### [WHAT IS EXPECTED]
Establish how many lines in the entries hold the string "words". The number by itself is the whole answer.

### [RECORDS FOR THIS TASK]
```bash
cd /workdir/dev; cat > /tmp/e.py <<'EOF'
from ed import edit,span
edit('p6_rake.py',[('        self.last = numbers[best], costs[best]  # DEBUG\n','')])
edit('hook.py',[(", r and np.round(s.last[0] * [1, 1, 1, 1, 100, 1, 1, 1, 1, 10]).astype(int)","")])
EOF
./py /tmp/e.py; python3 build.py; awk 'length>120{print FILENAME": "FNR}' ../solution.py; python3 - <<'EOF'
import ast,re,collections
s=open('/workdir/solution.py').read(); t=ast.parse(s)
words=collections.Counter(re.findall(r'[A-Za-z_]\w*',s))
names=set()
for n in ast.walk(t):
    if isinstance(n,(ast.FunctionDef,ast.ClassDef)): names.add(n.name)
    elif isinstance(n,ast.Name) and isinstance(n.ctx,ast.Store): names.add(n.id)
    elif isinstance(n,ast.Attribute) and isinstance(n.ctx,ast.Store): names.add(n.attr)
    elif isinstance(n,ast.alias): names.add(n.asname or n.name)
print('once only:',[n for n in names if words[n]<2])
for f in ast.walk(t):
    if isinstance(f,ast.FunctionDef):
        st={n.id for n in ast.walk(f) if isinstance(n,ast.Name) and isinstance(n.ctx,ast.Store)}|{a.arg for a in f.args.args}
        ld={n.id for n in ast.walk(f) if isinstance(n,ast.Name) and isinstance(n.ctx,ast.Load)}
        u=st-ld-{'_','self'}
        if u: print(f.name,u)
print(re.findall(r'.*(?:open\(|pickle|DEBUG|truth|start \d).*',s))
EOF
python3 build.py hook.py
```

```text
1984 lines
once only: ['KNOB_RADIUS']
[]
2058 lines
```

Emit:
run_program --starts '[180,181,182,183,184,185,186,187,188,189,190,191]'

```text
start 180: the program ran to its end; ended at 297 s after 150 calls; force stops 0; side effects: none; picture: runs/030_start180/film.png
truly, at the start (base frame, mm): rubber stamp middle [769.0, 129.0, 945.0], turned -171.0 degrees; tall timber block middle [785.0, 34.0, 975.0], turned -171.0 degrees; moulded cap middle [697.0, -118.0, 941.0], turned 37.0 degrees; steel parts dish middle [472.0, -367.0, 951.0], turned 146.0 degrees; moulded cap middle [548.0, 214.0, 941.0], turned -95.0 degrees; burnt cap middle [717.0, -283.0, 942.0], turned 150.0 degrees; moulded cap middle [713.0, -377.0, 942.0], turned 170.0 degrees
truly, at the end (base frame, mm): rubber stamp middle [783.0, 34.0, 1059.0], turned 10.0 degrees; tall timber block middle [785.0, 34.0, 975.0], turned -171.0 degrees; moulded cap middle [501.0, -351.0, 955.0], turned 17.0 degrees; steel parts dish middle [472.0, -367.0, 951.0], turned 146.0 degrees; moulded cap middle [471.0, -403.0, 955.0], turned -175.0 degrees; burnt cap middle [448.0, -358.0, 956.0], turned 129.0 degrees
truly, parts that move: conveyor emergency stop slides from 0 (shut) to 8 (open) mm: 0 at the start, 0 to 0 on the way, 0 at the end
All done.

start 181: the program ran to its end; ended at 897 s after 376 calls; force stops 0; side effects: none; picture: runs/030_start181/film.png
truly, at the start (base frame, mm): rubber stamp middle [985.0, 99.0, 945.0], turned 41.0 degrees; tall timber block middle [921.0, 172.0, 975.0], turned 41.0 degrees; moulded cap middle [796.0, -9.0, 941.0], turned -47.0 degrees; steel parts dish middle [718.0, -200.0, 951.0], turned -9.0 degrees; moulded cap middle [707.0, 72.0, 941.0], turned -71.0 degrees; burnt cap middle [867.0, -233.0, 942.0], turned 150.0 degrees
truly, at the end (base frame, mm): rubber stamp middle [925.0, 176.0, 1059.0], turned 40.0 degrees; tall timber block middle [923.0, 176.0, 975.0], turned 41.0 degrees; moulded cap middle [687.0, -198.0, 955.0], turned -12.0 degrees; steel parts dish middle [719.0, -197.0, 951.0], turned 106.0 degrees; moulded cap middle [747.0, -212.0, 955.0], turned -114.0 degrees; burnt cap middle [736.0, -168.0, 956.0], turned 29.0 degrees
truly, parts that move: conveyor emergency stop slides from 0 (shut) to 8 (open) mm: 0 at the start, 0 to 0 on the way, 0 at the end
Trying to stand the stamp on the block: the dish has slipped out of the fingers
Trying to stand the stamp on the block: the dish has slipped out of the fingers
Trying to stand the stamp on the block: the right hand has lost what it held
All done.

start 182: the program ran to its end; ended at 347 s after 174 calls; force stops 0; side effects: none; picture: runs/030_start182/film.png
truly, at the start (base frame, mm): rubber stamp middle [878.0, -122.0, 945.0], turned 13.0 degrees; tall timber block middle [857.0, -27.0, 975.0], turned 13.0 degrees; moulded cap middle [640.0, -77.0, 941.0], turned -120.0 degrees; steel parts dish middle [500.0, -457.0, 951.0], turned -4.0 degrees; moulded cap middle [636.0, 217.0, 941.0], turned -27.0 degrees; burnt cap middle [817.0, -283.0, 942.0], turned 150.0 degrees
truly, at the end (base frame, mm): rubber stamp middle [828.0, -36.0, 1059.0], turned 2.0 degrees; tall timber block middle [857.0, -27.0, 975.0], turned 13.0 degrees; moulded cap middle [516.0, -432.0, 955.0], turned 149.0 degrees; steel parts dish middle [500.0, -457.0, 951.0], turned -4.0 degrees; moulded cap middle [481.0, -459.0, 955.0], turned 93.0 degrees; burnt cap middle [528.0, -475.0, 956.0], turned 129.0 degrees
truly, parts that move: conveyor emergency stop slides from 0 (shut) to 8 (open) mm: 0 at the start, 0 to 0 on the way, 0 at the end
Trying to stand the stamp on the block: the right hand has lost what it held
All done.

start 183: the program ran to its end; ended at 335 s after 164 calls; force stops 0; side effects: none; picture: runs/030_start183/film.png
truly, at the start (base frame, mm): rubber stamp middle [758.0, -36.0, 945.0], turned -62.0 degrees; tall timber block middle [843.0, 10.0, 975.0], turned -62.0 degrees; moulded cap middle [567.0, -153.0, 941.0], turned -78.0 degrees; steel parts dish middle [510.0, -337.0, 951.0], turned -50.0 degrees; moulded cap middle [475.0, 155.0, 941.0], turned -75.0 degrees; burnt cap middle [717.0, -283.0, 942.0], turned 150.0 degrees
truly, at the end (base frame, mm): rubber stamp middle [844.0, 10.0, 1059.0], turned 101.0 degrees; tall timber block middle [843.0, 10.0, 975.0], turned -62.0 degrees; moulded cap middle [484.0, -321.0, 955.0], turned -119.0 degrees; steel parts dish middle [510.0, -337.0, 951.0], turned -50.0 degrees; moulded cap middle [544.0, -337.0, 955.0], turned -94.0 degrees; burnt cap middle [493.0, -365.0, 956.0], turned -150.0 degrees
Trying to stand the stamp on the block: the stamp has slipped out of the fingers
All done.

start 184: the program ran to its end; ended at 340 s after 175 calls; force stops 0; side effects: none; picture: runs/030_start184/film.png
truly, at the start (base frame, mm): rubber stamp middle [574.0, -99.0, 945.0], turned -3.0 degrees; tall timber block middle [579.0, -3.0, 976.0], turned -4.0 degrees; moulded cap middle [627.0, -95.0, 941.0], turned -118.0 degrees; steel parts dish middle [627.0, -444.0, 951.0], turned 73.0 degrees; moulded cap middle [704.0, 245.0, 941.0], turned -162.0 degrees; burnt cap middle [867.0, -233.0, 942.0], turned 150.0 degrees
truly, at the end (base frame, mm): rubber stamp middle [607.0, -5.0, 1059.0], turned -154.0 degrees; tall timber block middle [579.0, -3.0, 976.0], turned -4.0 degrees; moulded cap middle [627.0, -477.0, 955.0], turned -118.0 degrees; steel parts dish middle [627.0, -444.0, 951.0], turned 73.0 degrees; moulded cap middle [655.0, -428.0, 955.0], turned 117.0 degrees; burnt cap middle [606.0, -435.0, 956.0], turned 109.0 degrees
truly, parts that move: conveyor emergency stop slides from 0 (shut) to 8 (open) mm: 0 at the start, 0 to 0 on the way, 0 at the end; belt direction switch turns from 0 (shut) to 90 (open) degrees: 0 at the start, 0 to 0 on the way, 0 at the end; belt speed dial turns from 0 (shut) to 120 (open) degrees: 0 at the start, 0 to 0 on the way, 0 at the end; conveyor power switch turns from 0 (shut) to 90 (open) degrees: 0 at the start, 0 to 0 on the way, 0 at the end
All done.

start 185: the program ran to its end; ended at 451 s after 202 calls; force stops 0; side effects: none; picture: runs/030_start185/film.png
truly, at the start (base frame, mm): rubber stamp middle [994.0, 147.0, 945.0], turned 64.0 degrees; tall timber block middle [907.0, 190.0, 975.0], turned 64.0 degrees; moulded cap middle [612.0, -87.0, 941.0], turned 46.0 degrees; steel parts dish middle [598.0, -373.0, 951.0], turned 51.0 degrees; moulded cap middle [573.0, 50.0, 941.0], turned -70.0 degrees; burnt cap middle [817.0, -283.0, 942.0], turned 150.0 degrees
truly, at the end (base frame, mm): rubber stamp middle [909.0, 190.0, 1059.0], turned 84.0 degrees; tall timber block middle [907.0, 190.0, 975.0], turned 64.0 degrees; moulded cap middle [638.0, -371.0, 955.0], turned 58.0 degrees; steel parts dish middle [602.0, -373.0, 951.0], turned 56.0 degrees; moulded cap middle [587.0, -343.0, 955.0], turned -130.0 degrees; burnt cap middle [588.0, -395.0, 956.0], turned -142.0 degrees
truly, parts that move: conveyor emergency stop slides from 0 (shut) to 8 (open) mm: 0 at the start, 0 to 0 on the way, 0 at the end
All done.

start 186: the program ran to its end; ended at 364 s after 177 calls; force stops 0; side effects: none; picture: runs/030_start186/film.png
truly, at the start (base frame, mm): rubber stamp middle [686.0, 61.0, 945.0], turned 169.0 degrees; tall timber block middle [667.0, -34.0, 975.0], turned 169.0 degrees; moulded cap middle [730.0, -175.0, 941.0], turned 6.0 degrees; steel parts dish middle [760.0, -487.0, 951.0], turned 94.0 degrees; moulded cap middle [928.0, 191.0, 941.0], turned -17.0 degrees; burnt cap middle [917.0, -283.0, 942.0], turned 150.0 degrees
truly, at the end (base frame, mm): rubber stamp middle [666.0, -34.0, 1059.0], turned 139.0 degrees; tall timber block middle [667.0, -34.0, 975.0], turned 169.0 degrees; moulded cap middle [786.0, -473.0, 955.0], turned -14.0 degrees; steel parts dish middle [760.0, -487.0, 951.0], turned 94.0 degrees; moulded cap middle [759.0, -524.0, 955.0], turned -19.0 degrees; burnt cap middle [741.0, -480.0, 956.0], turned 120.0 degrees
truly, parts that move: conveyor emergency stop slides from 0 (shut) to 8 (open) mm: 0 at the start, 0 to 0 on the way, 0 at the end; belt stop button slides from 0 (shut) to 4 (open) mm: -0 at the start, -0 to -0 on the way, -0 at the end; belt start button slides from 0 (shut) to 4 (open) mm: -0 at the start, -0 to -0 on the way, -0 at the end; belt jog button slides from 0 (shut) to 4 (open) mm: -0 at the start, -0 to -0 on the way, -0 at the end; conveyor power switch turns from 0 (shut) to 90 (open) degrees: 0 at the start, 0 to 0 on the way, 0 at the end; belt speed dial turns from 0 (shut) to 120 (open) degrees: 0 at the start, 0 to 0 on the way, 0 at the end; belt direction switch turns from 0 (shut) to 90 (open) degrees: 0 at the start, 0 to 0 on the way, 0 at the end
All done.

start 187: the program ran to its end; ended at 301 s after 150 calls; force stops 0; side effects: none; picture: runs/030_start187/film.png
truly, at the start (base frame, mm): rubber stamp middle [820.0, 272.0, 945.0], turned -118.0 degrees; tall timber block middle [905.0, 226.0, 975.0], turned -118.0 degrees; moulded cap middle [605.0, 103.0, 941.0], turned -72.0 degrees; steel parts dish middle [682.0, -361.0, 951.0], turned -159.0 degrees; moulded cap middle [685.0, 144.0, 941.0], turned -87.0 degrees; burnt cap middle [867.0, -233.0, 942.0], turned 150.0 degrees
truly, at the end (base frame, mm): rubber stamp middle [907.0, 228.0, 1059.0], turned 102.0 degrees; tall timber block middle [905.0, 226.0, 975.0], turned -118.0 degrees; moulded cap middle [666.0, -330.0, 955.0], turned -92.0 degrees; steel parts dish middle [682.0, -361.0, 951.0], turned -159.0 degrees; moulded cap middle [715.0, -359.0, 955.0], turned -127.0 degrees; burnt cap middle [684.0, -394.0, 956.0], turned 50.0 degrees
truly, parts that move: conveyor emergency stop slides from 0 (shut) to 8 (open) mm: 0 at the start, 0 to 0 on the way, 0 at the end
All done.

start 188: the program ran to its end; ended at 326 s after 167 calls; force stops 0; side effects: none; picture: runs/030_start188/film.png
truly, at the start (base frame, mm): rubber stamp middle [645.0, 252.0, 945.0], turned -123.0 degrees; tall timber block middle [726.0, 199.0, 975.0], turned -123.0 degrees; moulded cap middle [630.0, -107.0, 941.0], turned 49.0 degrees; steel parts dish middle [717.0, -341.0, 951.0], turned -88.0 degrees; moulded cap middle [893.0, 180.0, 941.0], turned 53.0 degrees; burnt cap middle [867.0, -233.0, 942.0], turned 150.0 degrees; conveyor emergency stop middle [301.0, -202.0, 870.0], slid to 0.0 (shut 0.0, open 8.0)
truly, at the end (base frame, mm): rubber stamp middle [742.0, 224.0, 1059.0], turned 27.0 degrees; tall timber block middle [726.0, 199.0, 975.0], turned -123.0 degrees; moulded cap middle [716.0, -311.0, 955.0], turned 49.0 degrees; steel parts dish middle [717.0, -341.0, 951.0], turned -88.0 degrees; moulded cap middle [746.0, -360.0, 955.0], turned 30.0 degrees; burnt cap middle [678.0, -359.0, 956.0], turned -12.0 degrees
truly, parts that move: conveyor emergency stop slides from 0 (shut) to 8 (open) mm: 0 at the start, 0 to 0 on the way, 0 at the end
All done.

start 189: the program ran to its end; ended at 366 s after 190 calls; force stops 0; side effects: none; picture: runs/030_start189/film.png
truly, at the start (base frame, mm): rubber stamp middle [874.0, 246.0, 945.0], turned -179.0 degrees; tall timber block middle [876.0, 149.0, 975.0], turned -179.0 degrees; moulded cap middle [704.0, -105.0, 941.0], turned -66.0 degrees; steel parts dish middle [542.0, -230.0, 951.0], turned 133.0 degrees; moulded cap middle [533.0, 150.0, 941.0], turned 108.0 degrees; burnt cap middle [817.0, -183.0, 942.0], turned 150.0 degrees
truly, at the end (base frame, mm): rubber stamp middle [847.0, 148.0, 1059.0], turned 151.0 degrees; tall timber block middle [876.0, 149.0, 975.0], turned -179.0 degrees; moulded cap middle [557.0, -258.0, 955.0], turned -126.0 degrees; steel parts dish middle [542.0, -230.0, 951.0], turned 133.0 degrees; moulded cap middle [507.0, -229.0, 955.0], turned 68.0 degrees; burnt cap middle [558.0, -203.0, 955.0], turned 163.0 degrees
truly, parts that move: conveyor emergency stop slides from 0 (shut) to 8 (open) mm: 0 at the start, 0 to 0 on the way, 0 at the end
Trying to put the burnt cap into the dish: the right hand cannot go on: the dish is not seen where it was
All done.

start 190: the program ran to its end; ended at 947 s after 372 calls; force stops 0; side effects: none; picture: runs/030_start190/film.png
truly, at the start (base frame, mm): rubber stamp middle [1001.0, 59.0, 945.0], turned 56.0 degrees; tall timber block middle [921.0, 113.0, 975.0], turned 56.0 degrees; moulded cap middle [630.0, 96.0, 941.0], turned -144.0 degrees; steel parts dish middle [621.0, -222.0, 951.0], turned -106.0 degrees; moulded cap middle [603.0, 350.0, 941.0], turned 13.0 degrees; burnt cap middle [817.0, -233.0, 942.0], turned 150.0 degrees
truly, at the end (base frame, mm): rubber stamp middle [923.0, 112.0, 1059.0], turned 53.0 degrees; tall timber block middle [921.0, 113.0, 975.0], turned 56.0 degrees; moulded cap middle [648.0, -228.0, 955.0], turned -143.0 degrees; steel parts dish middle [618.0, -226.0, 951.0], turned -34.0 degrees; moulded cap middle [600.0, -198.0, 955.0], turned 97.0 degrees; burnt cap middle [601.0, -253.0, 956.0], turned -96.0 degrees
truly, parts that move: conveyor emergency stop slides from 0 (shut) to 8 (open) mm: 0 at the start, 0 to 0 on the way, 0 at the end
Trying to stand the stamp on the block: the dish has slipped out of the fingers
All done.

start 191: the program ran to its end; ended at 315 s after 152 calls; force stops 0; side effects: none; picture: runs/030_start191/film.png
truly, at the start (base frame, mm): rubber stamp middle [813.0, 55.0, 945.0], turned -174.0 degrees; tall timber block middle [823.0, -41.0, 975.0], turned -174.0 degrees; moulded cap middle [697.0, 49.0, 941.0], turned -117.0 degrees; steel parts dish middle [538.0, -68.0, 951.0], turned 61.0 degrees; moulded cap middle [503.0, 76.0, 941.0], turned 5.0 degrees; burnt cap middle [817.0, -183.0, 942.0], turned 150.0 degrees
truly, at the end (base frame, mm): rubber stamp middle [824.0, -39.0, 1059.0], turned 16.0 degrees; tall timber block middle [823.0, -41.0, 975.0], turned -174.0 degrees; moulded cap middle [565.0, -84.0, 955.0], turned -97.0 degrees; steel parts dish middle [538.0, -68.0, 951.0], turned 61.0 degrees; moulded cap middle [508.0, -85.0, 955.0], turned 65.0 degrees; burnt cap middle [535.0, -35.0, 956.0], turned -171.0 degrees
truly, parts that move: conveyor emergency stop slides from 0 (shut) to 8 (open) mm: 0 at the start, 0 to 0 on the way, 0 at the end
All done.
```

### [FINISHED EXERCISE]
2